A criança não reage. E eu tento olhar discretamente para a família para perceber de onde vem aquela conversa. Pai, mãe, duas filhas. A mais velha não terá mais do que nove anos, a mais nova andará pelos cinco. Nenhum sinal exterior de riqueza, nenhum tom de voz afetado, nada que os distinga do que poderá ser uma classe média baixa suburbana, certamente remediada. Ponho-me a pensar que profissão poderão ter e é impossível ter a certeza de acertar. Podem ser pequenos comerciantes, talvez ela trabalhe num cabeleireiro e ele seja eletricista, ou talvez sejam administrativos, um nos seguros, outro na Função Pública. É impossível saber ao certo, mas interrogo-me: de onde poderá vir esta ideia de que há “trabalhos de pobre” que os filhos não devem ter nem a brincar?
Poderá essa ideia nascer da rejeição da sua própria condição? Sou de uma geração criada por pais que viam na educação um passaporte para uma vida melhor. Tenho vários amigos que ostentavam o orgulho e a responsabilidade de serem os primeiros da família a chegar à universidade. Mas não me lembro de ter ouvido esta expressão “trabalho de pobre”. E Deus sabe como muitos dos mais qualificados da minha geração têm tido trabalhos precários e mal pagos, deitando por terra os sonhos que os pais acalentaram enquanto lhes financiavam (muitas vezes a muito custo) os estudos.
Lembro-me, então, de uma expressão racista que ouvi tantas vezes. “Trabalha como um preto” ou “é uma moura de trabalho”, dizia-se muitas vezes, quase sempre num tom entre o desprezo e a pena, que andam tantas vezes de mãos dadas. O Eduardo Lourenço dizia que “não trabalhar foi sempre, em Portugal, sinal de nobreza e quando, como na Europa futuramente protestante, o trabalho se converte por sua vez em sinal de eleição, nós descobrimos coletivamente a maneira de refinar uma herança ancestral transferindo para o preto essa penosa obrigação”. E é capaz de estar aí parte da explicação para o que ouvi naquela tarde de domingo.
Há uma desvalorização do trabalho pelas elites que é mimetizada pelas classes mais baixas, cada vez mais iludidas com a ideia de uma ascensão social fictícia. O trabalho não é valorizado a menos que possa dar dinheiro. Já nem o estatuto social que era atribuído a algumas profissões se mantém. Não é importante ser professor, médico ou engenheiro. É importante ter dinheiro.

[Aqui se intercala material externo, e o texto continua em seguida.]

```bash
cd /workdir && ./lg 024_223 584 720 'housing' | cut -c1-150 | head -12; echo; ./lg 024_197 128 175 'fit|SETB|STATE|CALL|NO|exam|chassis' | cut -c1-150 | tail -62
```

Não é valorizado o contributo que cada um de nós, com o seu trabalho, possa dar à sociedade. É valorizado o poder material.
Há crianças e adolescentes que respondem sem pestanejar com um “quero ser rico” à tradicional pergunta que sobre o que querem ser. Eles querem ser youtubers, jogadores da bola, influencers, criptomilionários. Não querem ser nada, verdadeiramente, querem ter. Ironicamente, as profissões que parecem mais distantes de desaparecer na vaga tecnológica da Inteligência Artificial são as que hoje estão na categoria de “trabalho de pobre”, as que se dedicam ao cuidado e às limpezas, aos trabalhos manuais, que na pandemia dissemos serem “essenciais”, mas que tanto desprezamos e desvalorizamos.
A ideia de que o trabalho nos define está, cada vez mais, fora de moda. E talvez haja um lado muito positivo nisso. Mas o desprezo por aquilo que se faz é também um sintoma de uma sociedade deslassada, que endeusa o ilusório mérito individual e perde de vista a força do que se produz num coletivo. Estamos cada vez mais pobres. E é de espírito.
Talvez esteja na altura de ensinarmos às crianças que há uma dignidade associada ao trabalho, que não se esgota no estatuto nem no dinheiro, mas na possibilidade de produzirmos um efeito no mundo. E que essa será sempre uma enorme riqueza.